Beet Kvass

Photo credit: Bella Doty
Recipe credit: Susan Teton

Beet kvass carries with it all the benefits of beets, marrying them with the benefits of fermented foods for a deeply cleansing tonic. Beets possess strong antioxidant capacity with an ORAC value of 1,776 which may be why beet kvass is considered a nourishing tonic for the liver, blood and intestinal track. The fermentation process enhances the already strong nutritional profile of raw beets, increasing levels of food enzymes and B vitamins. It also inoculates the beets with beneficial bacteria which support immunity and digestive system health.

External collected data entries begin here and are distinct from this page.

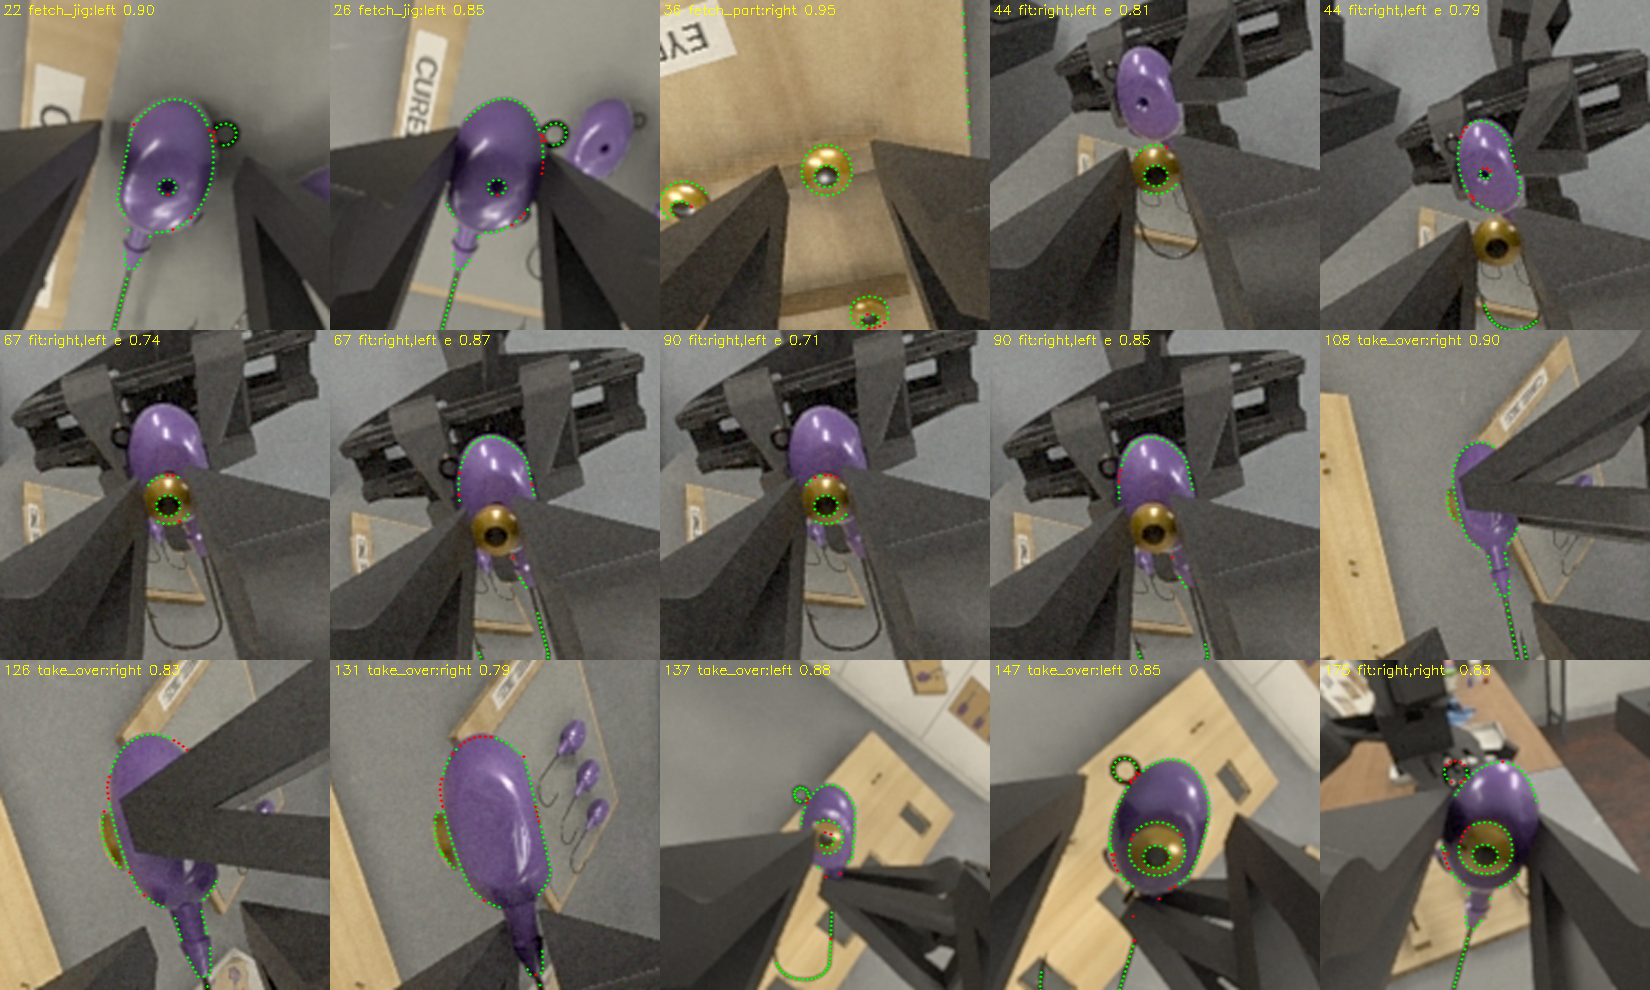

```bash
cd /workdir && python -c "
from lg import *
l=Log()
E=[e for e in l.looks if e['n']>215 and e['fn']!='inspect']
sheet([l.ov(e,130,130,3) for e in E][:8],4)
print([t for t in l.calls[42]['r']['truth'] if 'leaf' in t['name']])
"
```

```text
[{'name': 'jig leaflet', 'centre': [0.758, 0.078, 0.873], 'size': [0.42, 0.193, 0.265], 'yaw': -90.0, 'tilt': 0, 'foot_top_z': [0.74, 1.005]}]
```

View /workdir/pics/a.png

It is easy to make and delicious when chilled. A 4 oz drink twice a day is sure to sooth your tummy and delight your palate.

You will need:

2-3 beets
1-2 tbsp sea salt
whey, kefir starter or living sauerkraut juice (as a fermenting agent)
1 glass jar with lid (canning jars work great)
filtered water (enough to fill the container you are making it in)

Optional: Additional flavorings like ginger, turmeric, lemongrass, rosemary, peppers, allspice, coriander, cardamom or orange peel make for a lively and highly medicinal kvass. Experiment to your own liking.


Wash, peel and chop enough beets to fill about one third of the container you will be using to ferment the kvass. A glass jar or fermentation crock will work nicely (don’t use plastic or metal). After peeling the beets, chop them into small pieces about the size of a green olive. If the pieces are too small or grated the kvass may result in an alcoholic type beverage. Alternatively, cutting them into large pieces may result in a weaker beverage.


To make your own whey, strain fresh live plain yogurt through a cheese cloth capturing the liquid whey, or use a Greek yogurt maker to access the whey from the yogurt. Use about 1/4 cup of whey per quart of kvass. Whey does have a slight effect on the flavor.

Kefir Starter:
Mix the kefir starter in about a cup of luke warm or room temperature water. When the starter crystals are thoroughly blended with the water, add it to the kvass water mixture. Kefir starter is flavor neutral.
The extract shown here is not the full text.